Seperti diketahui, Bursa Efek Indonesia (BEI) tengah mempersiapkan alternatif aturan baru untuk mengakomodir perusahaan rintisan (startup) unicorn untuk melantai di Papan Utama. Alternatif aturan tersebut nantinya akan termaktub dalam revisi Peraturan Bursa I-A.

Secara garis besar, aturan yang diubah yakni terkait  persyaratan yang mewajibkan calon perusahaan tercatat untuk sudah membukukan laba usaha, paling tidak dalam kurun satu tahun terakhir untuk dapat tercatat di papan utama. Sementara aturan tersebut tidak fit dengan karakteristik perusahaan yang terus berkembang belakangan, termasuk tetapi tidak terbatas kepada tech companies. 

Misalnya, perusahaan yang karakteristiknya masih fokus meningkatkan pangsa pasar dan belum laba, tetapi valuasinya besar dan berpotensi untuk jadi salah satu peraih dana terbesar di pasar modal Indonesia. 

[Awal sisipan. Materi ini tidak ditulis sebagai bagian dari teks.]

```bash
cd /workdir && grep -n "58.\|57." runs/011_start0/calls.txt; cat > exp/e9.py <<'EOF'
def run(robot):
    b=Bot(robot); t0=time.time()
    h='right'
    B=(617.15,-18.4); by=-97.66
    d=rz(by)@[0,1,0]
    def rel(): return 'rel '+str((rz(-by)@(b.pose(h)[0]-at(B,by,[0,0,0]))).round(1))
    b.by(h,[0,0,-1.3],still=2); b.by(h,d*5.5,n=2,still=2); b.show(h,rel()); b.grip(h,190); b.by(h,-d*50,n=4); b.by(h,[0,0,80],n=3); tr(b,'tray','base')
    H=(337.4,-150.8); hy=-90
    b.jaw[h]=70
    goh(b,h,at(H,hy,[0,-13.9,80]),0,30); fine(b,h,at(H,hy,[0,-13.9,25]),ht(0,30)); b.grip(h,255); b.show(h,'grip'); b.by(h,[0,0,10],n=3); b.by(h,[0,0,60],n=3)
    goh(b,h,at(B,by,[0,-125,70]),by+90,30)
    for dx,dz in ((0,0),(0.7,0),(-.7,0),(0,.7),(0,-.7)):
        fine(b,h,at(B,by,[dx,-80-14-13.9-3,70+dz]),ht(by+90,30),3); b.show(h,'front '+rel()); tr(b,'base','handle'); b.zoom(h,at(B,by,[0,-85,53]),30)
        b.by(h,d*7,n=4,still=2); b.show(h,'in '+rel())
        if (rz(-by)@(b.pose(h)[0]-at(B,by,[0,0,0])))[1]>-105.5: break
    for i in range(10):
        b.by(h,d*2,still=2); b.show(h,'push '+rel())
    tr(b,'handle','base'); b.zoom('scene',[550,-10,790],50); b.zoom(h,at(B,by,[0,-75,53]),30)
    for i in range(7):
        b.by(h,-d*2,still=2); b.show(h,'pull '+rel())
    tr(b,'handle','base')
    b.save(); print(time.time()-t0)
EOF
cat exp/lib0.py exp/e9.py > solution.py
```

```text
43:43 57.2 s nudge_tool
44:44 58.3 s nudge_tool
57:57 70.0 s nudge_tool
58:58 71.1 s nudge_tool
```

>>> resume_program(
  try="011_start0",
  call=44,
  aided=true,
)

Meski begitu, di tengah situasi ekonomi yang tidak pasti akibat pandemi COVID-19, Ekonom Indef, Bhima Yudhistira menilai tahun ini merupakan momentum bagi startup untuk mencatatkan saham di BEI.

"Justru sekarang momennya, karena 2022 atau 2023 keadaannya sudah sangat berubah. Tapering off jelas. Investor itu perilakunya akan mencari aset-aset yang lebih aman, entah aset di luar negeri bahkan surat utang yang aman di negara berkembang pun juga bukan pilihan kalau dalam kondisi tapering off memicu taper tantrum,” kata dia dalam diskusi virtual, Kamis (24/6/2021).

Sementara ia mengakui, emiten yang akan melantai dari perusahaan digital dipersepsikan dalam kategori tinggi risiko. Hal inilah yang menurut Bhima memicu perdebatan. Antara yang mempertimbangkan profit dan yang mempertimbangkan capital gain.

Bhima menuturkan, maraknya rencana IPO startup ini merupakan konsekuensi dari pendanaan secara tertutup lewat modal ventura yang menurun selama pandemi. “Sehingga mau tidak mau, exit strategi mencari pendanaan secepat mungkin,” kata dia.

Adapun penurunan itu, kata Bhima, disebabkan beberapa situasi yang secara teknis kurang efektif dilakukan selama pandemi. Seperti pertemuan secara daring yang dinilainya kurang mengakomodir. Bhima mewanti-wanti terjadinya dotcom bubble. Yakni gelembung spekulasi yang terjadi antara tahun 1998–2000 ketika bursa saham di negara-negara industri mengalami kenaikan nilai ekuitas secara tajam berkat pertumbuhan industri sektor Internet dan bidang-bidang yang terkait.

"Banyak yang semangat IPO. Tapi ketika startup-nya setelah mendapat suntikan dana publik ternyata performanya tidak terlalu bagus, maka itu akan mengakibatkan koreksi yang berdampak pada semua bursa saham,” ujar Bhima.